Джейк расхохотался было, но сразу осекся, заметив, что никто, кроме него, не смеется.
— С другой стороны, я — мужчина, да еще и не «голубой», а потому автоматически попадаю под подозрение. С этим понятно. Что же касается моего происхождения, то тут уж вы меня никак со счетов не сбросите — я настоящий негр, потомок рабов, трудивших^ ся на плантациях табака в Кентукки. Мои родители жили в трех кварталах от лавки, хозяина которой убил Доминго, а брат и две сестры до сих пор живут в том районе, и на месте погибшего могли оказаться они или их дети. От реальной жизни я не отрывался, как раз наоборот. Да там весь район возмущен этим убийством, я сам слышал, как они кричали, что Доминго надо в газовую камеру отправить, а не цацкаться с ним. Он для них не политический символ боли угнетенного народа, а отщепенец и последний гад. Они не хотят, чтобы из этого негодяя делали пример для подражания или возносили на пьедестал как типичного представителя негритянского народа. Ты знаешь, мисс Майра, что говорят простые люди? Что не надо «расовыми беспорядками» оправдывать убийства невинных людей — хоть белых, хоть черных, хоть фиолетовых.
— Ты, мистер Абернати, снаружи только черный, а внутри — ясно какой, — парировала Майра. — Ты готов перечеркнуть сотни лет угнетения, издевательств и унижений, забыть все прошлые обиды. Однако не все так легко относятся к своей истории.
Джейк понял, что конфликт между членами комитета возник не сегодня, они явно продолжали спор, тянущийся из заседания в заседание.
— Послушай себя со стороны.
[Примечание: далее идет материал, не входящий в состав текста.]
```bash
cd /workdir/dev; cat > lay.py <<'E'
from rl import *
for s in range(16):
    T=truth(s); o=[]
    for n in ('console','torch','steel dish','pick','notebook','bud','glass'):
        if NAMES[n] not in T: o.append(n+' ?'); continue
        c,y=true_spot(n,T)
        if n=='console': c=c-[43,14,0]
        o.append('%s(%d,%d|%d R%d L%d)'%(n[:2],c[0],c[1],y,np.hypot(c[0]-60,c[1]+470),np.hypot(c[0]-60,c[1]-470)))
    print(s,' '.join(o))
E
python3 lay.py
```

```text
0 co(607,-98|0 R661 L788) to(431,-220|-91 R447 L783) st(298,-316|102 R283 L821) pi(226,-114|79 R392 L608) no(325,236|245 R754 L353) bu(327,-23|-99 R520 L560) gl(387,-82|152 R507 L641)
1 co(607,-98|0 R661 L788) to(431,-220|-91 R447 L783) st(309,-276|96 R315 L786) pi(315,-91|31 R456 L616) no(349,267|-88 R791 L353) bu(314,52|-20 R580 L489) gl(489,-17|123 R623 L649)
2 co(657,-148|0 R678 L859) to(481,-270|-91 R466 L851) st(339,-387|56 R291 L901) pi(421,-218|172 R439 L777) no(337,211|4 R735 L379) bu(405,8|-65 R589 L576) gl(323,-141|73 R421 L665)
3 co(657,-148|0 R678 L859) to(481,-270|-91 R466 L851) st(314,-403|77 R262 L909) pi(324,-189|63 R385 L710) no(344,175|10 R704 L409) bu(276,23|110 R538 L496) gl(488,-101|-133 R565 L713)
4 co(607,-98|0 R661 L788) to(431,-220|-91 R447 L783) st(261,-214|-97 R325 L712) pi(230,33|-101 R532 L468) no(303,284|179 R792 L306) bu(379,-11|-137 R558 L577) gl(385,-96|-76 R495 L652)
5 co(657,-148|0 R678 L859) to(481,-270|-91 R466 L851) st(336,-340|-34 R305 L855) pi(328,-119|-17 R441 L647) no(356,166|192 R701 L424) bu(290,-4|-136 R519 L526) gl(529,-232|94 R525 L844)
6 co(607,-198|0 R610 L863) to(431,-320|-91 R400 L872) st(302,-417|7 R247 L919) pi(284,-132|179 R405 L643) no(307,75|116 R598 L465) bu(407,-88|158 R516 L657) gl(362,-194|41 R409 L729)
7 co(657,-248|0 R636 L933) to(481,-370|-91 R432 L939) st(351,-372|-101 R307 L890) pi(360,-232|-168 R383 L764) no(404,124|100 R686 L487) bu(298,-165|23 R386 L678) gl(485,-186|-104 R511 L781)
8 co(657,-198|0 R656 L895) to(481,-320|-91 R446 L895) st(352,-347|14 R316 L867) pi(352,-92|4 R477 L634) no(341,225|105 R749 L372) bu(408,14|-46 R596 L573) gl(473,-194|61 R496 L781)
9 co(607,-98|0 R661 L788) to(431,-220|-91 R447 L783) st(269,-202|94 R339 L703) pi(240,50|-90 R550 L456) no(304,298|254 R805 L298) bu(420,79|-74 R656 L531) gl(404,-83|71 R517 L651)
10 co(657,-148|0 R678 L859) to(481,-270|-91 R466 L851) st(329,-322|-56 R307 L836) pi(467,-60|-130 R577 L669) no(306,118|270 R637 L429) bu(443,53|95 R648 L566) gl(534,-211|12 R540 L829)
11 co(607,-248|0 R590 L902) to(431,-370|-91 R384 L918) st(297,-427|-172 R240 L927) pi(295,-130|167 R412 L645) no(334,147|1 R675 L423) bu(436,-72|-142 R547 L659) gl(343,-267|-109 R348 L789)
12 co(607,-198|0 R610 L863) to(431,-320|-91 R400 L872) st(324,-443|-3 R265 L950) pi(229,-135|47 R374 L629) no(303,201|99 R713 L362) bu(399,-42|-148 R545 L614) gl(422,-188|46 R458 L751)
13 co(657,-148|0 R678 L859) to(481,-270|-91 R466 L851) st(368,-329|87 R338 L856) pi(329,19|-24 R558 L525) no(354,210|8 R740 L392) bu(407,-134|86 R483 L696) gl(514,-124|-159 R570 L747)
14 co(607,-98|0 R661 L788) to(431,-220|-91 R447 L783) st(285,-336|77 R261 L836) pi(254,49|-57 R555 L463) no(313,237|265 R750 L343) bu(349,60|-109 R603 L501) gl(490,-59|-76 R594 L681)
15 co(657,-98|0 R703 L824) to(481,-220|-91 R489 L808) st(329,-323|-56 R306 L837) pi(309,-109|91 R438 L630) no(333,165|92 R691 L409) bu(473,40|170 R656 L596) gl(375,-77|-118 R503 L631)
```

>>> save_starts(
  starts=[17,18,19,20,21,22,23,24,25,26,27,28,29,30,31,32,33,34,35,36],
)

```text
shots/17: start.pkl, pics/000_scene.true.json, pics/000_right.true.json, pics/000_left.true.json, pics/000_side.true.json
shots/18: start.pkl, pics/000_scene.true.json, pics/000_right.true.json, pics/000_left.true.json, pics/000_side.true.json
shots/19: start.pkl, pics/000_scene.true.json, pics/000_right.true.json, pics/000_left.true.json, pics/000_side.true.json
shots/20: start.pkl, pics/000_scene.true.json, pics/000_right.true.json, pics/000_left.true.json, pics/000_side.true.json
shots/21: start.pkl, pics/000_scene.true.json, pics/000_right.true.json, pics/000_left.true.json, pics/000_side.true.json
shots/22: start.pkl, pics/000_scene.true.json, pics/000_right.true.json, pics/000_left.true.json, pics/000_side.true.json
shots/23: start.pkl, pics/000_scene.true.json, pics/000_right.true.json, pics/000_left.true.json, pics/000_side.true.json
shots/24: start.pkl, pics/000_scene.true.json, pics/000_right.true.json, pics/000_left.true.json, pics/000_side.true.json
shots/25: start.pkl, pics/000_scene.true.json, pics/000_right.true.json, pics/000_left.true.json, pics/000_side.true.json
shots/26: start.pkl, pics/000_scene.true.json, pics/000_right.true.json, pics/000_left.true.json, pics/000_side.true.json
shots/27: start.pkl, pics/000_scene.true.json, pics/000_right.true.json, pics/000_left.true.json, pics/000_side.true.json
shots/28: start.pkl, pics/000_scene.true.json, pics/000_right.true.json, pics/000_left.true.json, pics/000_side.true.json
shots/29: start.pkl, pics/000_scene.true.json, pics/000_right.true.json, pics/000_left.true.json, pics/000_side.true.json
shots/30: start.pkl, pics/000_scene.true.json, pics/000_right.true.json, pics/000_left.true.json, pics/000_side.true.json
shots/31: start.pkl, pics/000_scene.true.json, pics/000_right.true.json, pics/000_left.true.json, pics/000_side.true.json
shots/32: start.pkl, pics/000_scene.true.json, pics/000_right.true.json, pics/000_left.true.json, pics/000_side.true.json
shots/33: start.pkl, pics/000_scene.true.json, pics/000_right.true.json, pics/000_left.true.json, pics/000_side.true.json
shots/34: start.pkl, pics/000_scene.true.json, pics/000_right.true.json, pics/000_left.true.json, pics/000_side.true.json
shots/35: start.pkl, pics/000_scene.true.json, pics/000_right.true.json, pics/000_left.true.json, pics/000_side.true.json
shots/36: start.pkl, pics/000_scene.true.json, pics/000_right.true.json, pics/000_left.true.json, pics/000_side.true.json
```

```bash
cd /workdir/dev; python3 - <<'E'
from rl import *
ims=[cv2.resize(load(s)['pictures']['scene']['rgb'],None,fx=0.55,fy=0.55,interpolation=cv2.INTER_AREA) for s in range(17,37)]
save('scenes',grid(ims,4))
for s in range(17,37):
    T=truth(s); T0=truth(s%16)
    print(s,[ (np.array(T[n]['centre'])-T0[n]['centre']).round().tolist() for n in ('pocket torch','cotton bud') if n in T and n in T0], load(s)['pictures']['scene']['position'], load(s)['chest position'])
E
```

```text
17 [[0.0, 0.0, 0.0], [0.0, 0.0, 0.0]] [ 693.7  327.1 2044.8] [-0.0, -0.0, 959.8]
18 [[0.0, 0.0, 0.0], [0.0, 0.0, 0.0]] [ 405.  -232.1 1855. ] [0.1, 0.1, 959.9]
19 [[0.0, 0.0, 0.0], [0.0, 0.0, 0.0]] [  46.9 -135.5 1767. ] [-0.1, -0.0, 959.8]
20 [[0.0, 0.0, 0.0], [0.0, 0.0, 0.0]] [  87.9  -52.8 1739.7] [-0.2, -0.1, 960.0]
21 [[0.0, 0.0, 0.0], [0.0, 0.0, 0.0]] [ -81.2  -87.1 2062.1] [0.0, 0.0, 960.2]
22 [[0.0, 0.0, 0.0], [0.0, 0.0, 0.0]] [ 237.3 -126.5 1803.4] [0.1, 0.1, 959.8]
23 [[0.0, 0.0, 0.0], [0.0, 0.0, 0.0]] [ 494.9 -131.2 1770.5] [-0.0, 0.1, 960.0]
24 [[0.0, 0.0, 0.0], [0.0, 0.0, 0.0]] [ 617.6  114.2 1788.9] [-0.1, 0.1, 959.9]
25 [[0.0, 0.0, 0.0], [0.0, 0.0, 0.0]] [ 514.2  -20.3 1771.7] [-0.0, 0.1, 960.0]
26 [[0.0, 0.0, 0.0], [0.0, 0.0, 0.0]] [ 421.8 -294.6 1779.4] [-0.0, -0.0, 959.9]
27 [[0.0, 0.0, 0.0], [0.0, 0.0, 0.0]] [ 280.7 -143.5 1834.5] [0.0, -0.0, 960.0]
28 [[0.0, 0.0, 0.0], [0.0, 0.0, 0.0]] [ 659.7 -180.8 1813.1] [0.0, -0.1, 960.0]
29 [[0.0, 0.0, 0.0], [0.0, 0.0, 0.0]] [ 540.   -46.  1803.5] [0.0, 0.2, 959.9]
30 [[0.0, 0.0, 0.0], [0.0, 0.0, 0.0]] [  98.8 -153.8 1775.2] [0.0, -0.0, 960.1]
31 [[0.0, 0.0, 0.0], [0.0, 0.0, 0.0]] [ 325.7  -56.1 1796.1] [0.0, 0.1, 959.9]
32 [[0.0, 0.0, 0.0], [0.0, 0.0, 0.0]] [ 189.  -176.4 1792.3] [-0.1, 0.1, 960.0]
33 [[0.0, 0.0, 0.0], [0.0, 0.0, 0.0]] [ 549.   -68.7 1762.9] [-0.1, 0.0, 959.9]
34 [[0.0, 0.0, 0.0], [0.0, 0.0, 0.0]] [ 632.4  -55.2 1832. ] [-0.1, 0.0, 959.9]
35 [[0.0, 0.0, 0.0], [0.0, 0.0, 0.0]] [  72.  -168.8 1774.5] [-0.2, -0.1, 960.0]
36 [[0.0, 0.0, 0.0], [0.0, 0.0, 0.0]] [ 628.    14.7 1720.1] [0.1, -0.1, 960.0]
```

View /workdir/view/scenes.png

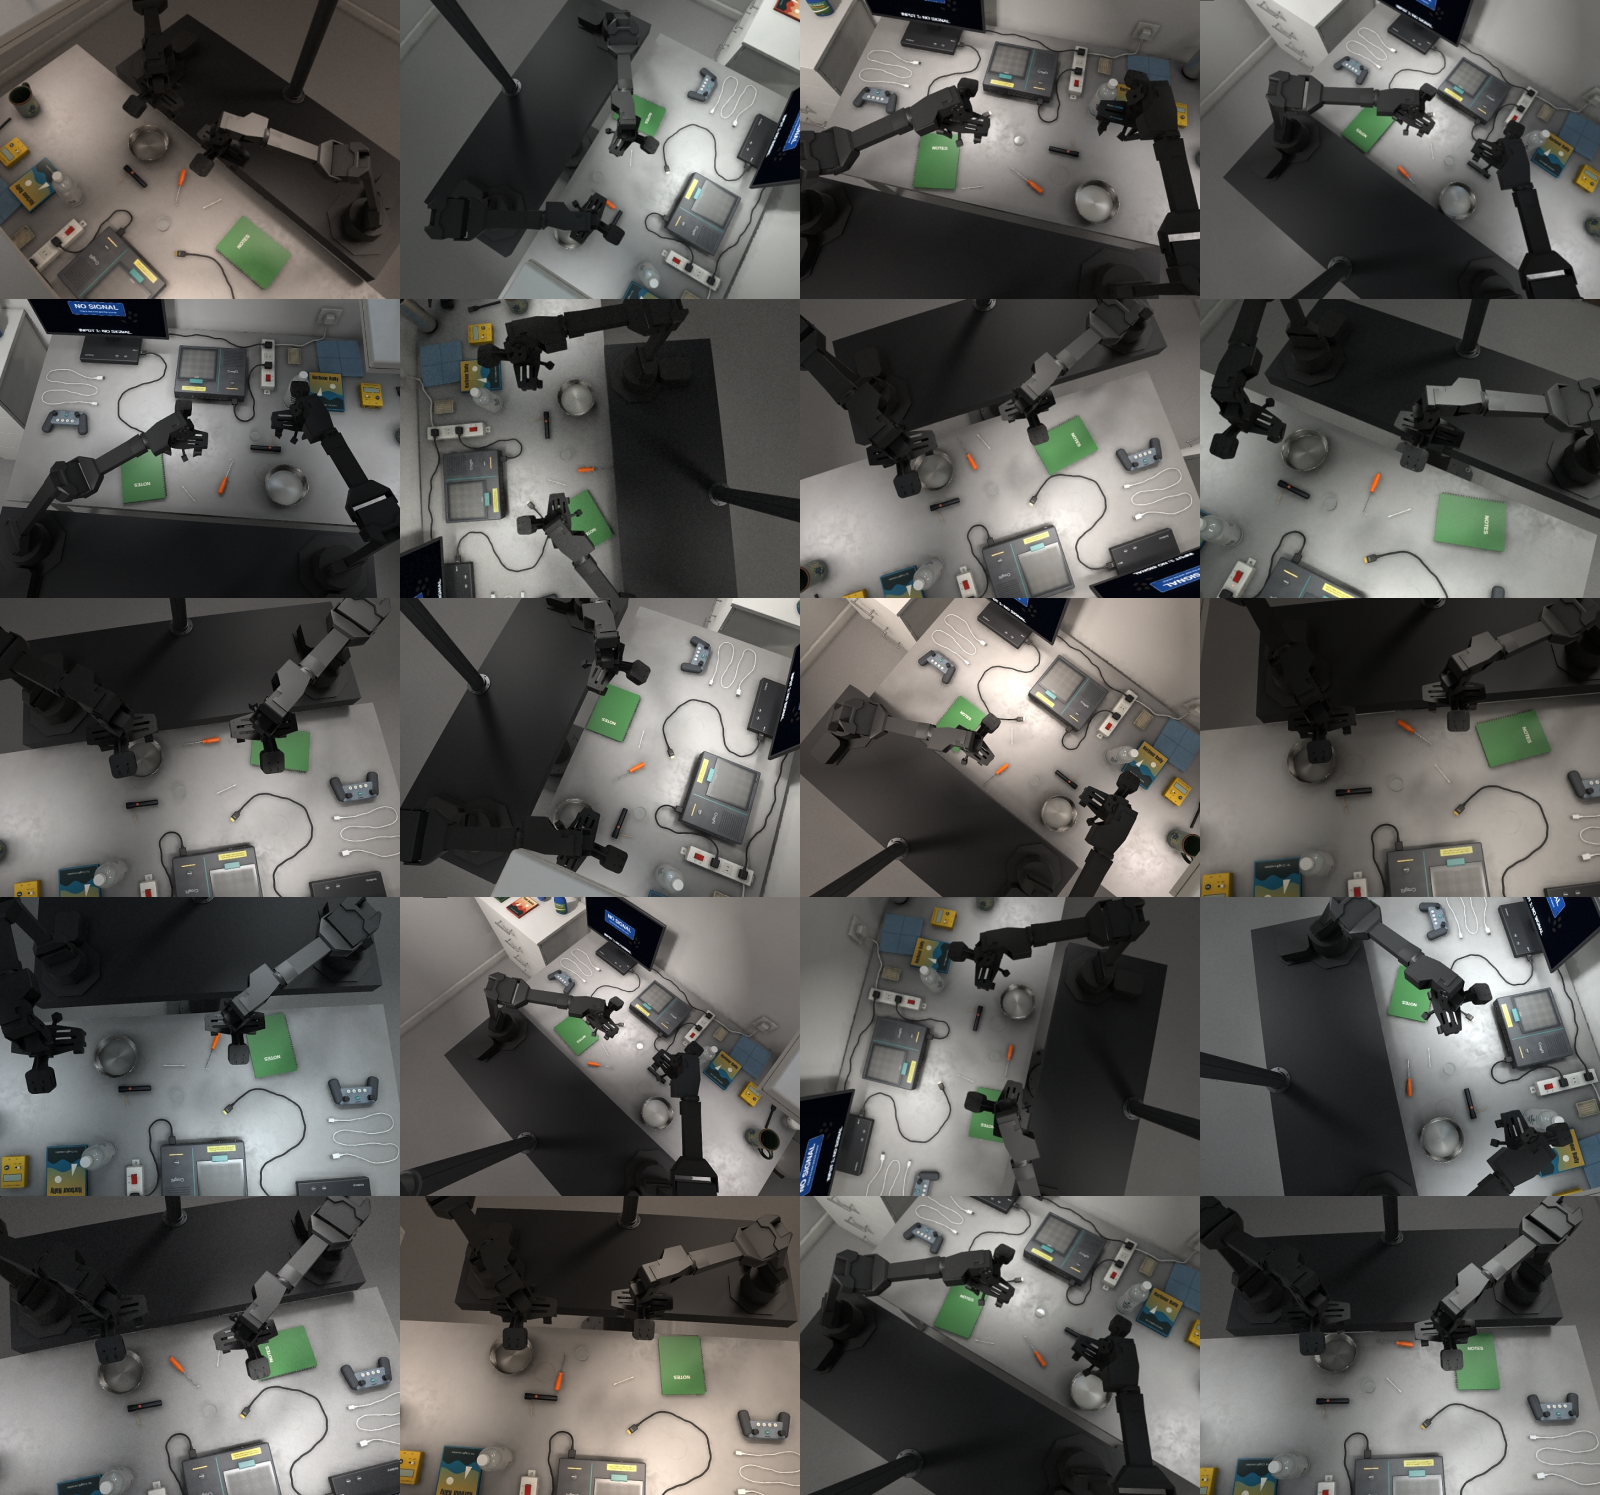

Ты говоришь, что мы имеем право быть расистами. Нас притесняли, теперь пора нам за это отыграться? Нас ненавидели, теперь мы можем спокойно ненавидеть других? А кому от этого будет хуже? Не белым людям, нет. Им наша ненависть без разницы. Страдают, в первую очередь, сами негры. Мы превратились в низший класс общества, живущий за счет пособия по бедности и зависящий от милости либеральных политиков — белых и черных, — устанавливающих размер дотаций на жилье. Нашим женщинам сейчас выгоднее рожать детей вне брака, чем выходить замуж, потому что замужним пособие не положено. А еще выгоднее сделать аборт, потому что его оплатит льготная страховка. Две трети негритянских ребятишек растут в неполных семьях, и не надо на меня смотреть, будто я тут мораль затеял читать. Каждому ребенку нужен отец, а мы внушаем мужчинам, что женщины и дети прекрасно обходятся без них, Влиятельные люди с обеих сторон встречаются и подолгу разбирают, что одни предки сделали другим предкам, а когда преступник совершает преступление, его немедленно начинают оправдывать, будто он хулиганил, грабил и торговал наркотиками из-за того, что его прадедушке плохо приходилось на хлопковых полях. Когда же мы перестанем обвинять друг друга и начнем воспитывать молодое поколение так, чтобы они умели брать на себя ответственность за свои поступки? А ты, Майра, не строй из себя великомученицу, ты так привыкла изображать жертву, что забыла о других формах существования.